Development and characterization of biopolymer electrolyte based on gellan gum for the fabrication of solid-state sodium-ion battery

In the present work, a solid biopolymer membrane (SBPM) with gellan gum (GG) and sodium perchlorate (NaClO4) has been prepared by solution casting method for the fabrication of solid-state sodium-ion battery (SIB). The prepared SBPMs were carried out with various characterization techniques. X-ray diffraction (XRD) method confirms the crystalline/amorphous nature of the prepared biopolymer membranes (BPMs), and the membrane with the composition of 1g GG: 0.6 M.wt% of NaClO4 exhibits high amorphous nature.

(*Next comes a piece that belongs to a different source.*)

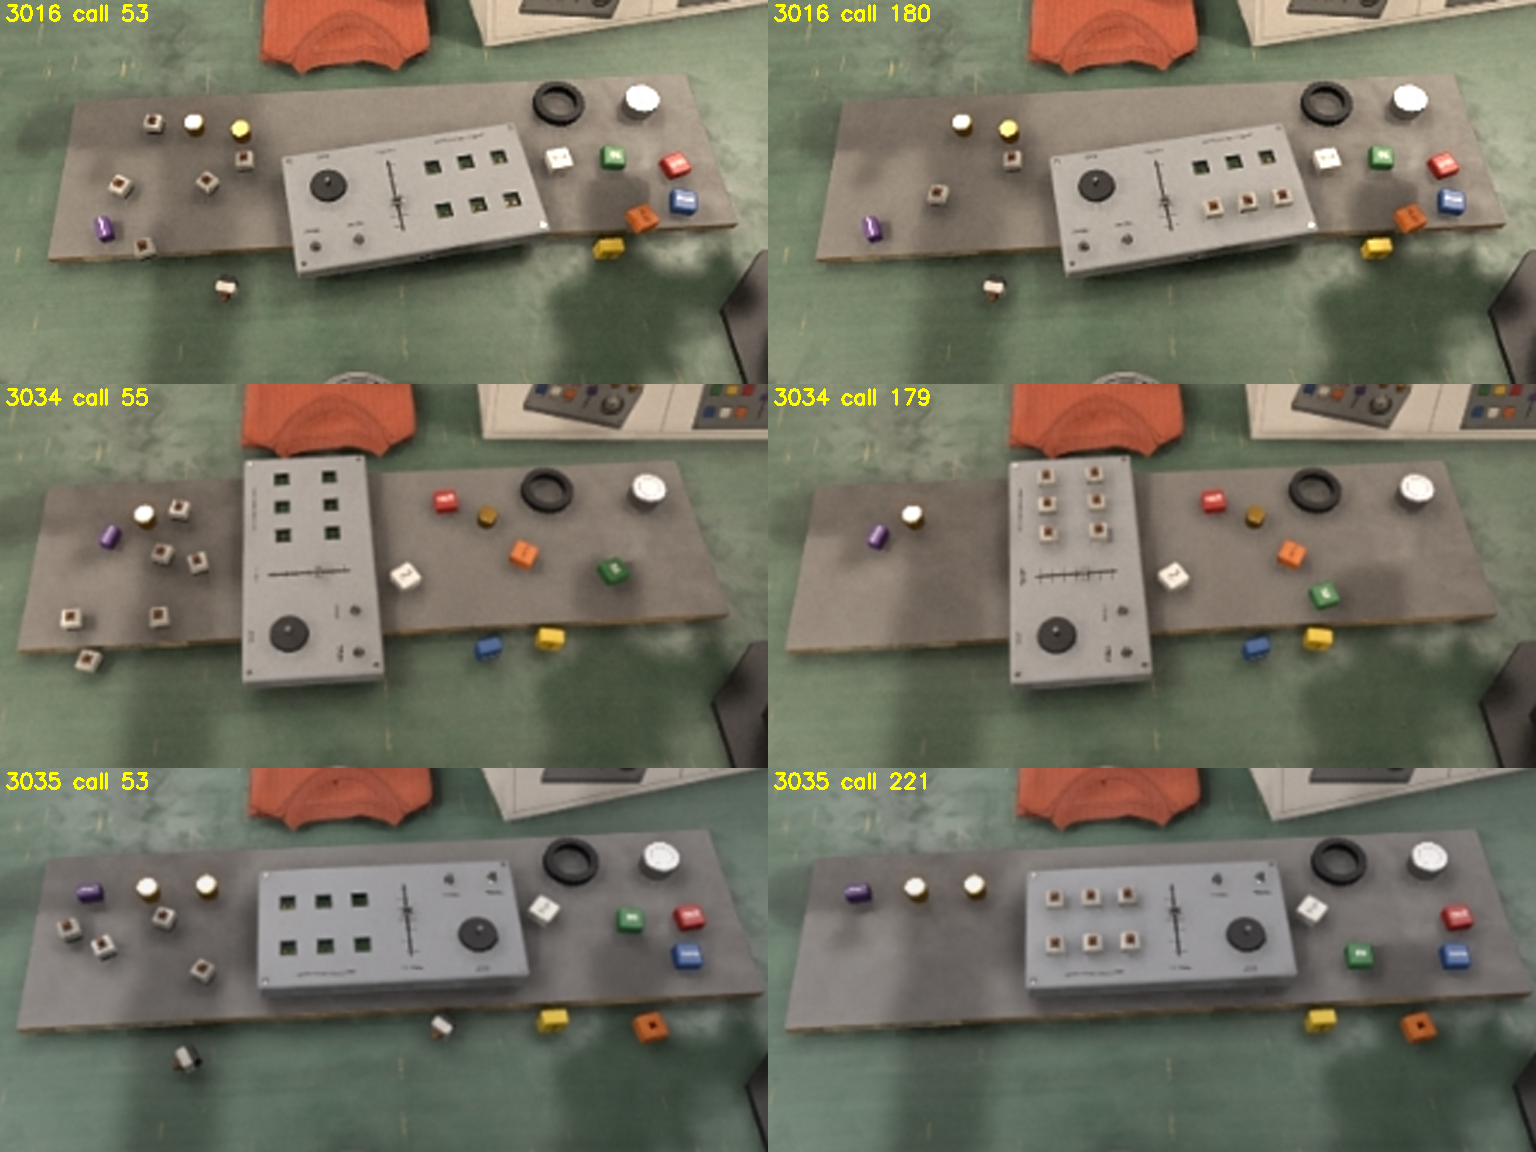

Fourier transform infrared (FTIR) spectroscopy reveals the complexation between the host biopolymer GG and NaClO4. The glass transition temperature (Tg) of prepared membranes is examined using differential scanning calorimetry (DSC), and the BPM with the concentration of 1g GG: 0.6 M.wt% of NaClO4 results with low Tg value (42.70 °C) in contrast to other salt-added membranes. From AC impedance analysis, the ionic conductivity calculated for pure GG is 3.87±0.15 ×10−6 S cm−1, and on addition of salt, the membrane 1g GG: 0.6 M.wt% of NaClO4 exhibits enhanced ionic conductivity of 4.85±0.11 ×10−3 S cm−1 at room temperature. Surface morphology analysis and thermal stability of the prepared BPMs have been examined using scanning electron microscopy (SEM) and thermogravimetric analysis (TGA). Transference number measurement has been done to confirm that the conduction is mainly due to ions. The electrochemical stability for the highest ion conducting membrane has been analyzed using linear sweep voltammetry (LSV). The cycling stability for the prepared biopolymer electrolyte of 1g GG: 0.6 M.wt% of NaClO4 has been obtained using cyclic voltammetry (CV) analysis. The solid-state primary sodium ion battery (SIB) has been constructed using the highest ion conducting membrane and results in an open circuit voltage (OCV) of 2.99 V.